Er was een tijd dat mannen een pet droegen en heren een hoed. Bij de begroeting tikten petdragers met gekromde rechterwijsvinger nonchalant tegen de klep terwijl hoedendragers hun hoofddeksel stijfjes hieven tenzij er een mooie dame in het spel was want dan voer in die geste een zweem van frivole zwier. Iets daarvan zien we terug bij de krijgsmacht. Hoe meer strepen en sterren, hoe luchtiger de beweging naar de klep. Geoefende generaals zijn zelfs in staat hun saluut geheel in het luchtledige te laten eindigen. Hogere krijgskunst. Hoe ‘t met het nieuwe uniform bij de politie zal gaan, blijft afwachten. Benieuwd of de cap bijdraagt aan een wethandhavende uitstraling. Bij een handgemeen blijft het oppassen geblazen want niets zo gezagondermijnend als een diender met een scheef gezakt petje op. Zie je er toch eerder uit als een dj.

 

Maar wijkagenten hebben hun eigen kloffie niet mogen uitzoeken. Voetbalmannen wel. Reuze benieuwd hoe zij tot hun keuze komen. Wat beweegt iemand om in die Braziliaanse bloedhitte een badmuts op te zetten, met daarop een gedateerde hanenkam in nationale driekleur? En wat denken van de voetbalfan met die opblaasbare Goudse kaas op zijn hoofd. Hoe heeft die keuze zich in de krochten van zijn brein gematerialiseerd? Gevolgd door de existentiële vraag: Ik loop toch niet voor gek, hoop ik, want lijkt dit wel echt op een Hollandse kaas of ziet ‘t er meer uit als een volvette zwemband?

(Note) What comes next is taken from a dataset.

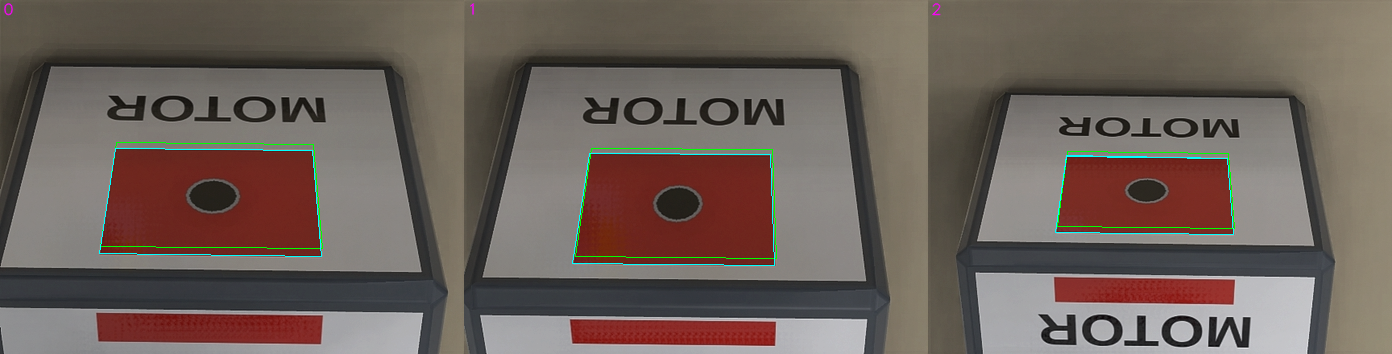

Kennelijk verteerd door twijfel zette de drager toen voor de zekerheid nog maar een Hollandse molentje bovenop zijn ‘kaas’. Of zat er meer achter? Heeft hij die windkaas, voorafgaande aan de match tegen Australië, soms gebruikt om ons nationaal elftal onder druk te zetten. ‘Als jullie niet winnen, blijf ik het hele WK met dat Nederlandse symboolding op me kop rondlopen’. Een schokeffect! Met een onbedoelde bijwerking waaraan ‘wij’ ons pas in de tweede helft wisten te ontworstelen. Kaas met een vuistje. Benieuwd of we die Goudse in de wedstrijd tegen Chili nog terugzien!